The police said that the protesters, who supported the far-right English Defense League, were driven by anger and false online rumors about the 17-year-old suspect arrested on suspicion of murder and attempted murder.
The police reported that the suspect remained in custody on Wednesday while a magistrate granted detectives more time to question him before they either charge him with a crime or release him without charge. Police can hold a suspect for up to two days but can apply for an extension to hold them for up to four days.
The police stated that the name of the suspect circulating on social media—disseminated by far-right activists and dubious accounts claiming to be news organizations—was incorrect. They confirmed that the suspect was born in Britain, countering online claims that he was an asylum-seeker.
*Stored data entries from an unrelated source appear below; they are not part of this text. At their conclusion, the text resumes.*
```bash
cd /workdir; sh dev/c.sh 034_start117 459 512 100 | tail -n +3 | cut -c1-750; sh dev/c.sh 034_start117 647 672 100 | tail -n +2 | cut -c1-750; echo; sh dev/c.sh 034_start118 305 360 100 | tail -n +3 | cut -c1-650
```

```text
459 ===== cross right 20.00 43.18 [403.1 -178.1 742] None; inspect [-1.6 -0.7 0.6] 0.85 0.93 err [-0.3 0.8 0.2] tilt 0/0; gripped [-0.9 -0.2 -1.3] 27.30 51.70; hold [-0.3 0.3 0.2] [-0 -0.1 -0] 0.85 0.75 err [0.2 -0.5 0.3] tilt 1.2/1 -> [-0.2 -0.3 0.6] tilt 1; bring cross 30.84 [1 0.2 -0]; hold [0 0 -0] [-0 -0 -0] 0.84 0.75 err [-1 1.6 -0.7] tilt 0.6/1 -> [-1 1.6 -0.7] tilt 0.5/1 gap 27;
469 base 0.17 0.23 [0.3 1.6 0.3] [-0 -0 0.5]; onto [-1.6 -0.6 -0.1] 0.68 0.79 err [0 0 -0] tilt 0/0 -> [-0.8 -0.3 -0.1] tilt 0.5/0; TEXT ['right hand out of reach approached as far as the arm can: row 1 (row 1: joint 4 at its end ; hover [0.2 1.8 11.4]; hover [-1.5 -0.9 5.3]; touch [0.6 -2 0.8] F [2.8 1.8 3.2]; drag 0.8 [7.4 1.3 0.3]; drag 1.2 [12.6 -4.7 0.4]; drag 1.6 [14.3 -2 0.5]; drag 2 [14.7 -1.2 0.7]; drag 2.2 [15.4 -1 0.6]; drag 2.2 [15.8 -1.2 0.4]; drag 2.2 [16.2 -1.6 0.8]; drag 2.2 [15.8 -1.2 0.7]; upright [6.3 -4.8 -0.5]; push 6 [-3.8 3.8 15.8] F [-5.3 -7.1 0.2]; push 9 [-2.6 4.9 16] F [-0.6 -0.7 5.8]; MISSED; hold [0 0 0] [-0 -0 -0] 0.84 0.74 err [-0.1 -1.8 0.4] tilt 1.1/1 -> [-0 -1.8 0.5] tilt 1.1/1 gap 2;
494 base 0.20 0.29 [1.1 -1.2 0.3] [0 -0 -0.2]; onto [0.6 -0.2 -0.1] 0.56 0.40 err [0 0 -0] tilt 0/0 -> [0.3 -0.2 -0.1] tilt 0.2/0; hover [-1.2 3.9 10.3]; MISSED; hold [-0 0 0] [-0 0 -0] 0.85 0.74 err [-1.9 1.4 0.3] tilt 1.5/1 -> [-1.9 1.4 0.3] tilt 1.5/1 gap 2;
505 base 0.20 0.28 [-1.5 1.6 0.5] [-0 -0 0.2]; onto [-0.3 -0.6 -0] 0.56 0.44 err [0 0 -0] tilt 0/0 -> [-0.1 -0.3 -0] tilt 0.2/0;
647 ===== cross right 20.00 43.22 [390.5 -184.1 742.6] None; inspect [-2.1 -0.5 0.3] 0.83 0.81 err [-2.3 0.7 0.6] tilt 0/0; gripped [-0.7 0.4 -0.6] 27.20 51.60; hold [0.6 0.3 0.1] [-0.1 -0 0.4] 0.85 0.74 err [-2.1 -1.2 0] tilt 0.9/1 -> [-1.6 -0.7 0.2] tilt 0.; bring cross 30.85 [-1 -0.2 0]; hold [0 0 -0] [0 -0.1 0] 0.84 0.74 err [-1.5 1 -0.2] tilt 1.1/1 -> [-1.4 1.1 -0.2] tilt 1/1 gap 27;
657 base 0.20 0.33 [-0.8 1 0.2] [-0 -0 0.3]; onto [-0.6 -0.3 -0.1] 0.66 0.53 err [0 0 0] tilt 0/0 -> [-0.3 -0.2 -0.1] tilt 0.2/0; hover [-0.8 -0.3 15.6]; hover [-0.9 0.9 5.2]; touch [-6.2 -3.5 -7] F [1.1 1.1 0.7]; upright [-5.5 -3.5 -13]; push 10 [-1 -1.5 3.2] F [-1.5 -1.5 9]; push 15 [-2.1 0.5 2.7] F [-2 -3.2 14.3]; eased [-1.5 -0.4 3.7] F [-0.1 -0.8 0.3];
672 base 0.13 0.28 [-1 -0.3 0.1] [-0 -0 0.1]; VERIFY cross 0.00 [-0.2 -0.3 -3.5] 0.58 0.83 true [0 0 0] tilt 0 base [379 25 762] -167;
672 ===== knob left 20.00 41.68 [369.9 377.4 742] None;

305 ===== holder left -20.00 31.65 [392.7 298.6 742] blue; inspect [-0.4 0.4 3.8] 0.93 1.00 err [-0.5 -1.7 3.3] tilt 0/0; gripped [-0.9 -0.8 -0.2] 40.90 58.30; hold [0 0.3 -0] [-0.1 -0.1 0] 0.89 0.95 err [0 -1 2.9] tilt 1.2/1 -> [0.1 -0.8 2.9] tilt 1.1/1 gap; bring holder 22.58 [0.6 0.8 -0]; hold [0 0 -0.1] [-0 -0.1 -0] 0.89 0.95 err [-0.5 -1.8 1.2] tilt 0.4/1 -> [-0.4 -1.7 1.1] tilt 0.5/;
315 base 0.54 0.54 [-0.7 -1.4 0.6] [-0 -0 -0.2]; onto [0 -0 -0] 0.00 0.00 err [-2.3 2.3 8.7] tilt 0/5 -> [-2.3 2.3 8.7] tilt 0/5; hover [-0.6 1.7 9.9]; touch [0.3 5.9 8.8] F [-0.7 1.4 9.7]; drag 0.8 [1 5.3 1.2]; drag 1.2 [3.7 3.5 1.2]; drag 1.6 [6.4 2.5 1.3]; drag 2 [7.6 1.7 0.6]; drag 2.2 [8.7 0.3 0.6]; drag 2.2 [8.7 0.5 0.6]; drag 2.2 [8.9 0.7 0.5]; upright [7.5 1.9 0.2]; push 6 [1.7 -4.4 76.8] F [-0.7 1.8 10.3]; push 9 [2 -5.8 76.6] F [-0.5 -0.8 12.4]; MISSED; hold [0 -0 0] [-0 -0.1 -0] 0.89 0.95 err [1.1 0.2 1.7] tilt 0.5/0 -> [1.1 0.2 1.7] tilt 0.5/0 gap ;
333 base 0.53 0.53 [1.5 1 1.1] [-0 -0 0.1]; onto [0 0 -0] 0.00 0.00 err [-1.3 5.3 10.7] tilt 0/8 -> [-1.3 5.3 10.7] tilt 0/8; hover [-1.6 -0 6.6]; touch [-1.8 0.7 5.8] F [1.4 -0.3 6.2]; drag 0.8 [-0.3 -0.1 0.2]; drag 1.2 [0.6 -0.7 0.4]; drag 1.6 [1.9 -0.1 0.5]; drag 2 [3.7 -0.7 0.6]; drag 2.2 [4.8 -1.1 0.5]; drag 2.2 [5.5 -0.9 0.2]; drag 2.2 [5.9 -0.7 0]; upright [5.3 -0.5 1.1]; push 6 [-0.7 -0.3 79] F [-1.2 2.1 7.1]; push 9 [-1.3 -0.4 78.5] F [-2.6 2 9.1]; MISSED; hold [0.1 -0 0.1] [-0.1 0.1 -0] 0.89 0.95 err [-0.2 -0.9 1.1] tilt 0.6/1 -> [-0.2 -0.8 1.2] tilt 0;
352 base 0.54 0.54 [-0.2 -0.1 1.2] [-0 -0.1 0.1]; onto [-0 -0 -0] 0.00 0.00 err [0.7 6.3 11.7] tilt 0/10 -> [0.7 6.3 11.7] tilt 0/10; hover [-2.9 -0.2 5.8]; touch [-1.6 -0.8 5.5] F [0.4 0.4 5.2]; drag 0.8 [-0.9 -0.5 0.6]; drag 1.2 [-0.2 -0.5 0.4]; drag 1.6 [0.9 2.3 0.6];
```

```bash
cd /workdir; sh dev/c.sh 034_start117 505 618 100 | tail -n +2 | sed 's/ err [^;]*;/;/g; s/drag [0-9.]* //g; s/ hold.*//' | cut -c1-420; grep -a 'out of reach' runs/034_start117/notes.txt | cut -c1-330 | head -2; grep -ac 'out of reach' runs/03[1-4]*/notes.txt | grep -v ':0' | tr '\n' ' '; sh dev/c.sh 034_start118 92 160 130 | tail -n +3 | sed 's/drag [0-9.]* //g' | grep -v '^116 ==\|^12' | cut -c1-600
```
In Britain, the names of suspects under the age of 18 are typically not made public.
Local lawmaker Patrick Hurley stated that the violence by “beered-up thugs” resulted from “propaganda and lies” spread on social media.
“This misinformation doesn’t just exist on people’s Internet browsers and on people’s phones. It has real world impact,” he said.
The rampage in Southport, a seaside town near Liverpool, is the latest shocking attack in a country where recent increases in knife crime have heightened anxieties and led to calls for the government to take stronger action against bladed weapons, which are by far the most commonly used tools in UK homicides.
On Monday, a teen armed with a knife entered a studio where about two dozen children, mostly girls, were attending a Taylor Swift-themed summer vacation workshop and launched a vicious attack, according to police. Alice Dasilva Aguiar, 9, Elsie Dot Stancombe, 7, and Bebe King, 6, died from their injuries. Ten other people were injured, with five children and two adults in critical condition. Swift wrote on Instagram that she was still processing “the horror” of the event.
“These were just little kids at a dance class,” she wrote on Instagram. “I am at a complete loss for how to ever convey my sympathies to these families.”
Witnesses described hearing screams and seeing children covered in blood amidst the chaos outside the Hart Space, a community center that hosts everything from pregnancy workshops to women’s boot camps. Joel Verite, a window cleaner on his lunch break, said his colleague slammed on the brakes and reversed the van to where a woman was clinging to the side of a car, covered in blood.
“She just screamed at me: ‘He’s killing kids over there. He’s killing kids over there,’” Verite told Sky News.
“It was like a scene you’d see on a disaster film,” he said. “I can’t explain to you how horrific it is what I saw.”
Britain’s worst attack on children occurred in 1996, when 43-year-old Thomas Hamilton shot dead 16 kindergartners and their teacher in a school gymnasium in Dunblane, Scotland. The UK then banned the private ownership of nearly all handguns. In Britain, mass shootings and killings with firearms are exceptionally rare, with knives used in about 40 percent of homicides in the year to March 2023.